Considering that a researcher can test at the <p = .05 (95%), p = .01 (99%), or p = .001 (99.9%) level for statistical significance, how do you use these three levels in relationship to evaluate risk to patients in implementing the decisions based on research findings?

The smaller the p value, the less likely that the results were due to chance and the more likely the results will be effective. When you replicate the results with more experiments, this reduces p even further.

Suppose two experiments found significance at P = .001. The probability that both would have occurred by chance = .001 * .001 = .000001.

Considering that a researcher can test at the <p = .05 (95%), p = .01 (99%), or p = .001 (99.9%) level for statistical significance, how would you use these three levels in relationship to risk to patients in implementing the decisions of your research?

When evaluating the risk to patients in implementing decisions based on research findings, the three levels of statistical significance (p = .05, p = .01, and p = .001) can provide valuable guidance. Here's how you can use these levels in relation to evaluating the risk to patients:

1. p = .05 (95% level of significance):
This level is commonly used in many fields as a standard threshold for statistical significance. If a research finding is statistically significant at p = .05, it means that there is a 5% chance that the observed effect is due to random chance or variability in the data. In the context of patient risk, a finding at this level suggests that the implemented decision has a relatively low probability of being a false positive. However, it still leaves a small room for error, so cautious consideration should be given to the potential risks involved in implementing the decision.

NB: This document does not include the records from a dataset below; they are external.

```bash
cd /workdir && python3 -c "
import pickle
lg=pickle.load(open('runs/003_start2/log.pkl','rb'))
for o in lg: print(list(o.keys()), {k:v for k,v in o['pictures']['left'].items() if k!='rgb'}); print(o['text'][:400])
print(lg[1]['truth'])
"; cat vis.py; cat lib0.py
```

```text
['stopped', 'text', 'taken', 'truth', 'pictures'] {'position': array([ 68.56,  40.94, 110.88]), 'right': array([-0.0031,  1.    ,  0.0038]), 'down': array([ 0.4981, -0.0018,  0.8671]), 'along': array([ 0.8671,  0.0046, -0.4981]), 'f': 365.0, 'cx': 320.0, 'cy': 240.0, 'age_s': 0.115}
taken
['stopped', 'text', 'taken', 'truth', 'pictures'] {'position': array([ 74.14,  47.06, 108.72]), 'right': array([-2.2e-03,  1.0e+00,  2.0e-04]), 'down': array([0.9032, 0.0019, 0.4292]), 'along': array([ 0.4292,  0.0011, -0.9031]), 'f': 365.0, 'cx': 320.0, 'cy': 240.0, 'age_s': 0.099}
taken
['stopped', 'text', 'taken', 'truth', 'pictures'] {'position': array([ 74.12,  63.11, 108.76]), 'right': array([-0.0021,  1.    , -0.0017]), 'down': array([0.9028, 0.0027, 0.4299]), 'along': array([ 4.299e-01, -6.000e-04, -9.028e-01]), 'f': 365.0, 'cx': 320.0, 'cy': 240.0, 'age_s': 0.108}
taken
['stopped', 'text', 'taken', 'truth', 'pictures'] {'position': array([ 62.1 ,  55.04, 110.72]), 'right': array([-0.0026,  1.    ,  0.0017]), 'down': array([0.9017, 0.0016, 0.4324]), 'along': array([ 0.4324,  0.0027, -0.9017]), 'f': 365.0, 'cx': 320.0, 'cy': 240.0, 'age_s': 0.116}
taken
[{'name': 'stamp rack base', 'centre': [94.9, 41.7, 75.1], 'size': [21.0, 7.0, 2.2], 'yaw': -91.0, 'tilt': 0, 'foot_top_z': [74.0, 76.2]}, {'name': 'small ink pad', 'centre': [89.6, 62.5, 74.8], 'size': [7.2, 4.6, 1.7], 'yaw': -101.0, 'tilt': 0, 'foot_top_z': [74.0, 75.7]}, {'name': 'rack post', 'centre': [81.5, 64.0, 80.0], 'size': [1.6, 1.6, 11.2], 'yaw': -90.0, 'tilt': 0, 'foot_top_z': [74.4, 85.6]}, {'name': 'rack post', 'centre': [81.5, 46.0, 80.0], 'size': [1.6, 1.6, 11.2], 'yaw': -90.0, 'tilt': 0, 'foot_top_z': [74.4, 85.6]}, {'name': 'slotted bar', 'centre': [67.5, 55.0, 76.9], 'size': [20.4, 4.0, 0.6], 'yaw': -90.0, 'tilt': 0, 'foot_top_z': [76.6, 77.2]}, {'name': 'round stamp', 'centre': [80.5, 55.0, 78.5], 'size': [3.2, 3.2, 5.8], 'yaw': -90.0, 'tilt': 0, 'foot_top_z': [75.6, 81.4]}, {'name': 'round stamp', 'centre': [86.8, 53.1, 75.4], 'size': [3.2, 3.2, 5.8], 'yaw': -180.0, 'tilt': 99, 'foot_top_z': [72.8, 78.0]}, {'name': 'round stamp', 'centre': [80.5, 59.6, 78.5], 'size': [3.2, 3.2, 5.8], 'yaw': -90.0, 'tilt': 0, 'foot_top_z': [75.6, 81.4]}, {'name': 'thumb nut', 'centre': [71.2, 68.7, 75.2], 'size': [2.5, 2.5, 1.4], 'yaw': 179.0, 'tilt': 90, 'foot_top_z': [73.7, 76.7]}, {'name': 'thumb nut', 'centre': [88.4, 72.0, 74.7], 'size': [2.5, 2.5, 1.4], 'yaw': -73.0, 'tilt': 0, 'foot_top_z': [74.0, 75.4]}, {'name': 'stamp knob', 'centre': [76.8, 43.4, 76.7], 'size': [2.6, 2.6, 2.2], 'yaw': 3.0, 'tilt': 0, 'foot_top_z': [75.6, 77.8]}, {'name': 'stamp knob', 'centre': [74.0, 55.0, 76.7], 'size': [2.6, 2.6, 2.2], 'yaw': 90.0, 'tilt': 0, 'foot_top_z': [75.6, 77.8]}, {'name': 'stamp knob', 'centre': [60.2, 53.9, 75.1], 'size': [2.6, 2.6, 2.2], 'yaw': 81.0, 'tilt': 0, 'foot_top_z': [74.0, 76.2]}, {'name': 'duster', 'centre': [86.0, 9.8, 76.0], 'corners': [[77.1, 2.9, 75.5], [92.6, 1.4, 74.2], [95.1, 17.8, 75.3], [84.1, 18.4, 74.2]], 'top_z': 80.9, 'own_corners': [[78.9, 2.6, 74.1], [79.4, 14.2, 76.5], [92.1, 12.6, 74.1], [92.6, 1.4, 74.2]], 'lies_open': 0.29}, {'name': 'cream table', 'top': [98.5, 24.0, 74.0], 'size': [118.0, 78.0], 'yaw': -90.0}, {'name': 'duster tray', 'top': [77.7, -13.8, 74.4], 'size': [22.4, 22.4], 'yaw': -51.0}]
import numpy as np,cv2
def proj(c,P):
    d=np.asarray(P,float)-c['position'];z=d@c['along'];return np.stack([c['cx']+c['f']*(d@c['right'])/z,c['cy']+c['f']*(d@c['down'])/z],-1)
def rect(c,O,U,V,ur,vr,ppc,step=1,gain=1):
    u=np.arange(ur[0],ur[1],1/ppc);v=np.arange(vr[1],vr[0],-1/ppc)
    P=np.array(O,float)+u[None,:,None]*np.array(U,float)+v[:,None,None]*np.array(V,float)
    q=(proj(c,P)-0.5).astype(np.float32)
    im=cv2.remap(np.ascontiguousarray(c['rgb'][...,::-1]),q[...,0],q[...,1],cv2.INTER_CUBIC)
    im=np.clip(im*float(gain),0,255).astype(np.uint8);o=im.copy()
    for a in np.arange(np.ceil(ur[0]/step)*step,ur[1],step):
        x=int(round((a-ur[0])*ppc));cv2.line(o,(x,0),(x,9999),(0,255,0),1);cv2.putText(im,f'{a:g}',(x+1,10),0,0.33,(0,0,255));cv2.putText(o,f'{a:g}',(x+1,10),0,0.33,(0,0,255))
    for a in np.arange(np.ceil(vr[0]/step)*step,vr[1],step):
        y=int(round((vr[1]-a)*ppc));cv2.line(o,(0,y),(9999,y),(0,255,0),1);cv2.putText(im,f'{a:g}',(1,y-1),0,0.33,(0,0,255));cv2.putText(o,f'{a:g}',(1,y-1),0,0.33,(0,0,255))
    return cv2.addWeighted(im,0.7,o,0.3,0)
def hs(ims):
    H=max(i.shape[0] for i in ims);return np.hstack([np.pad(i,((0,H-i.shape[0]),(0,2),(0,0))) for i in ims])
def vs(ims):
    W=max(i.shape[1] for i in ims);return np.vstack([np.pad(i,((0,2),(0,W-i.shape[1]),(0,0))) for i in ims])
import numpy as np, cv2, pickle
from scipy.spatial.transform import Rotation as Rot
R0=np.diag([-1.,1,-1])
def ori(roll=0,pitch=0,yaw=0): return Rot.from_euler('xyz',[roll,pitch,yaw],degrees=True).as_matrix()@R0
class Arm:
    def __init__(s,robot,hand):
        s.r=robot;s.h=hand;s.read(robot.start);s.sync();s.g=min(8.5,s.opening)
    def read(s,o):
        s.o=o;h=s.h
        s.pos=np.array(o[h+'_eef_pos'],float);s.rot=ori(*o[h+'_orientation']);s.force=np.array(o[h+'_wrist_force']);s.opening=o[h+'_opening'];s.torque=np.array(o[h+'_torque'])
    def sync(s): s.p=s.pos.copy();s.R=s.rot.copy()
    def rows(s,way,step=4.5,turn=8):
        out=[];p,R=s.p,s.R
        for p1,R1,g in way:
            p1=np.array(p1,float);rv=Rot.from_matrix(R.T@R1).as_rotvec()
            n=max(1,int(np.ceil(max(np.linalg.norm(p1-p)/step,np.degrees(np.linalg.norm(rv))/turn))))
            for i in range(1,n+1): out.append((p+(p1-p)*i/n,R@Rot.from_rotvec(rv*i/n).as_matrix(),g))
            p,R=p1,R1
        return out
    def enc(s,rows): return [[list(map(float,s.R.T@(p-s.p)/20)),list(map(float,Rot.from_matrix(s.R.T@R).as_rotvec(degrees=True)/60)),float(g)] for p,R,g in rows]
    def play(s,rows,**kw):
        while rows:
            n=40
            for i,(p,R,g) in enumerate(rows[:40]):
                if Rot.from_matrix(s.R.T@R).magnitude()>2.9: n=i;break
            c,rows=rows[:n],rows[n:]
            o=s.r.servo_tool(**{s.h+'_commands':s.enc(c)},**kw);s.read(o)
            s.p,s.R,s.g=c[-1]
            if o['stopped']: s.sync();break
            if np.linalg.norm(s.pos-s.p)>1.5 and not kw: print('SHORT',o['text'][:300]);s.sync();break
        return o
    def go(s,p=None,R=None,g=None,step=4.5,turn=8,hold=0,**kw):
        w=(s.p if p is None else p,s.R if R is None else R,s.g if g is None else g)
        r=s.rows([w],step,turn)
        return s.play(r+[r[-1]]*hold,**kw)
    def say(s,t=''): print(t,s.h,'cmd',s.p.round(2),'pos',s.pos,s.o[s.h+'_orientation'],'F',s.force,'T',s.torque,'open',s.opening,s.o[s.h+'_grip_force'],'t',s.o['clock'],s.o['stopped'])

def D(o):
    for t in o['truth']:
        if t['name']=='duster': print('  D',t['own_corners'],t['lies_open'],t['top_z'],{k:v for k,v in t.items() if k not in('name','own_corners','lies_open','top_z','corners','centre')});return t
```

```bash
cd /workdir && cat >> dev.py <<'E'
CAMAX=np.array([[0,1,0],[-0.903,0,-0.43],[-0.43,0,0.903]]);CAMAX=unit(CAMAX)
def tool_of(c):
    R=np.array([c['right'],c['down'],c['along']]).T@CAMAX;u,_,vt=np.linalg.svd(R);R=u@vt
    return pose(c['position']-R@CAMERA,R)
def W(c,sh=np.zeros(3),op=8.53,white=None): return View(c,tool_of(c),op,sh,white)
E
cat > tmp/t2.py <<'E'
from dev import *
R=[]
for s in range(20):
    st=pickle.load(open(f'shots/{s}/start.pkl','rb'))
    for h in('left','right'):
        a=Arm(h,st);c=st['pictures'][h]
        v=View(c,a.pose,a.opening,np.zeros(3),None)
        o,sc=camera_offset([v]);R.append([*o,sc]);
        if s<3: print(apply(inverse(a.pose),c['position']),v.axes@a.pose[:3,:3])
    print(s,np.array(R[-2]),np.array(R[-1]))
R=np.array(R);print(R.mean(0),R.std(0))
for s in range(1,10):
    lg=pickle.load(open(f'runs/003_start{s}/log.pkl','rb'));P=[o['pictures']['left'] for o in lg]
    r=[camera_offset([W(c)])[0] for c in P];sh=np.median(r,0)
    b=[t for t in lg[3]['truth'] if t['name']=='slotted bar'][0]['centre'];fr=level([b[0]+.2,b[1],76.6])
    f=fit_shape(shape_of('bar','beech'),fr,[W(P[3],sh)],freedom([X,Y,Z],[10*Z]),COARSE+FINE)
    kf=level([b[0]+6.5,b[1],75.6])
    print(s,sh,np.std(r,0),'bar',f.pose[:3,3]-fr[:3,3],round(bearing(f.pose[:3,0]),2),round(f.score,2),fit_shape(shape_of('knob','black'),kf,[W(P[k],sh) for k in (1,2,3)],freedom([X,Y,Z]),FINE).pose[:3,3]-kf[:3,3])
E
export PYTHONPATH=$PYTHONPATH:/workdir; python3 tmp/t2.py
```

2. p = .01 (99% level of significance):
At this higher level of significance, the threshold for accepting a research finding as statistically significant is more stringent. If a result is significant at p = .01, it means there is only a 1% chance that the observed effect is due to random chance. In terms of patient risk, a finding at this level provides stronger evidence that the decision based on the research findings is likely to be accurate and reliable. The risk associated with implementing the decision is further reduced compared to the p = .05 level.

3. p = .001 (99.9% level of significance):
This is the highest level of significance commonly used, representing a very stringent threshold. If a research finding is significant at p = .001, it means there is only a 0.1% chance that the observed effect is due to random chance. In the context of patient risk, this level provides the strongest evidence that the decision based on the research findings is accurate and reliable, with an extremely low probability of being a false positive. Implementing the decision based on such highly significant findings carries minimal risk to patients.

In summary, the three levels of significance can be used to evaluate the risk to patients in implementing decisions based on research findings. Higher levels of significance (e.g., p = .01 or p = .001) provide stronger evidence and reduce the risk associated with implementing the decision. However, it is important to also consider other factors such as sample size, effect size, and potential biases when evaluating the overall risk to patients.